Plan d’action en sept étapes
- obtenir le jugement complet et la preuve de notification ;
- relever chaque condamnation du dispositif ;
- identifier les condamnations exécutoires ;
- vérifier si un appel est formé et sur quels chefs ;
- adresser une demande de règlement claire ;
- en l’absence de paiement, préparer le dossier d’exécution avec un commissaire de justice ;
- contrôler le paiement final, les documents et les intérêts éventuels.
Qui supporte les frais d’exécution ?
Les frais liés à une exécution forcée obéissent à des règles spécifiques. Certains actes nécessaires à l’exécution d’un titre peuvent être mis à la charge du débiteur dans les conditions prévues par les textes, tandis que d’autres démarches ou honoraires peuvent rester à avancer ou à supporter selon leur nature. Demandez au commissaire de justice un décompte clair avant d’engager une mesure lorsque l’enjeu est limité.
Pour une condamnation importante, le coût d’un acte d’exécution peut être justifié. Pour une somme très faible, il peut être utile de commencer par une relance formelle et de vérifier la solvabilité de la société. L’objectif n’est pas de multiplier les actes, mais d’obtenir l’exécution du jugement de la manière la plus efficace.

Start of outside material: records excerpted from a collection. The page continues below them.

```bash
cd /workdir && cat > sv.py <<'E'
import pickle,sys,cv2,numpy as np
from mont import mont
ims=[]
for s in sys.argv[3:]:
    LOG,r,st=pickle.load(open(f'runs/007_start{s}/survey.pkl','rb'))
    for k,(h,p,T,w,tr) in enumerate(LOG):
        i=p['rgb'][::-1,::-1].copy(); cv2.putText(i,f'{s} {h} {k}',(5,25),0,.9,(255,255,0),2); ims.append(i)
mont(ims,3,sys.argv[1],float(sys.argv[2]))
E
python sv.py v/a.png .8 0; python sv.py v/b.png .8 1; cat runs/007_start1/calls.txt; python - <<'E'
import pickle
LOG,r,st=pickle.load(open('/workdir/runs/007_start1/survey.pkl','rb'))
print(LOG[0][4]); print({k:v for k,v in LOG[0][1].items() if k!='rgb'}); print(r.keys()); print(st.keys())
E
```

Comment vérifier que la société existe encore et peut payer ?
Avant d’engager une exécution, vérifiez la dénomination exacte de l’employeur figurant sur le jugement, son numéro d’immatriculation et son siège. Une enseigne commerciale peut masquer une société juridiquement différente. Si l’entreprise a changé d’adresse, fusionné ou fait l’objet d’une procédure collective, ces informations modifient la démarche.

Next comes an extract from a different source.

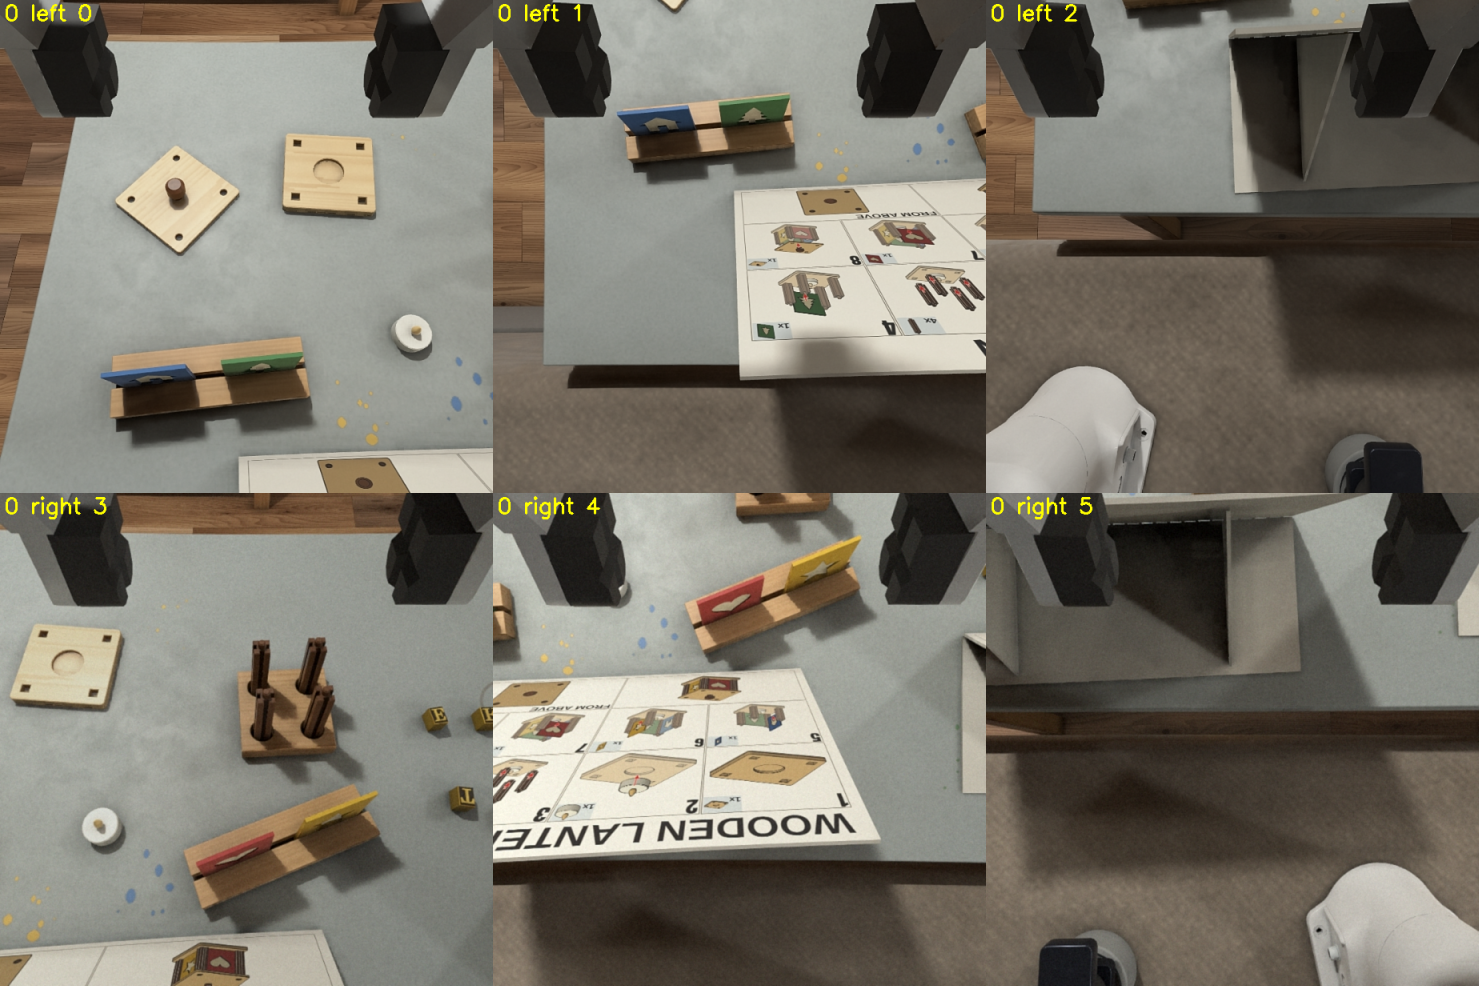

Conservez les anciens bulletins de salaire, le contrat, les virements reçus et tout document portant le numéro SIREN ou l’identité juridique de l’employeur. Ils peuvent aider à éviter une confusion avec une autre société du groupe.

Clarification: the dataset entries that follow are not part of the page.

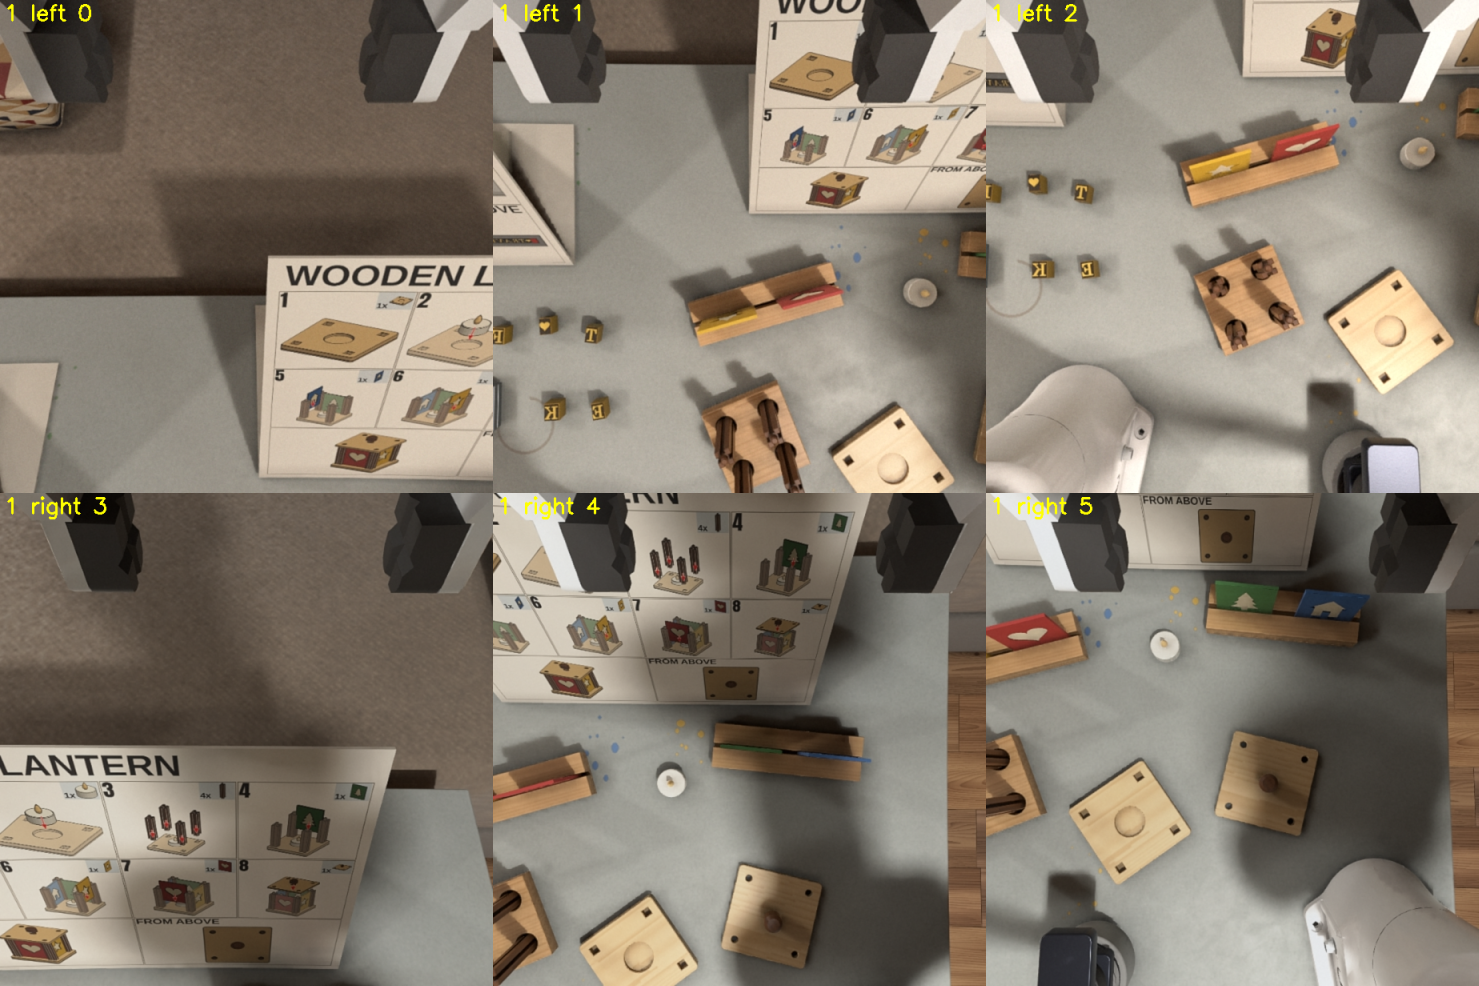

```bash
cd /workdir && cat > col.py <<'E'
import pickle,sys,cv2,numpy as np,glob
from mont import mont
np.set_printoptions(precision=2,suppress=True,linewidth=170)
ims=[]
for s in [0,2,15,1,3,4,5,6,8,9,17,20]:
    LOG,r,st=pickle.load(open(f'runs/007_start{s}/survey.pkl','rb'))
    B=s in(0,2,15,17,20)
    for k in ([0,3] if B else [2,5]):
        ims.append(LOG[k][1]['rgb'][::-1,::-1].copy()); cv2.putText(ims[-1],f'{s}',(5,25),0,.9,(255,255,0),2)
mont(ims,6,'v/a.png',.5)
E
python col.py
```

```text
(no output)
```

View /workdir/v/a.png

Si vous découvrez un redressement ou une liquidation, n’attendez pas. Les délais et interlocuteurs de la procédure collective sont différents de ceux d’une exécution classique. Le jugement reste une pièce essentielle, mais il faut alors identifier rapidement le mandataire ou le liquidateur et la manière dont la créance salariale doit être prise en compte.
L’employeur a fait appel : peut-il refuser tout paiement ?
Non automatiquement. Certaines condamnations sont exécutoires à titre provisoire. Le jugement et l’article R. 1454-28 doivent être examinés.
Le conseil de prud’hommes peut-il saisir le compte de l’employeur ?
Non. L’article R. 1454-27 précise que le conseil de prud’hommes ne connaît pas de l’exécution forcée de ses jugements.
Dois-je contacter un commissaire de justice ?
Lorsque l’employeur ne paie pas une condamnation exécutoire, un commissaire de justice peut être nécessaire pour mettre en œuvre les mesures d’exécution.
Une astreinte est-elle automatique en cas de retard ?
Non. Vérifiez si le jugement en prévoit une et dans quelles conditions. L’absence d’astreinte n’efface pas l’obligation d’exécuter.
Que faire si la société est liquidée ?
Les règles des procédures collectives s’appliquent et les voies d’exécution individuelles sont encadrées. Il faut identifier rapidement le mandataire ou liquidateur et la situation de la créance.
À retenir

Après un jugement favorable, ne confondez pas appel et suspension automatique. Lisez le dispositif, identifiez les condamnations exécutoires, demandez le paiement et, si nécessaire, utilisez les procédures d’exécution adaptées par l’intermédiaire d’un commissaire de justice.
Sources principales

- Code du travail, article R. 1454-28
- Code du travail, articles R. 1454-25 à R. 1454-28
- Service-Public.fr, déroulement d’une affaire aux prud’hommes
Dernière vérification juridique : 8 août 2026.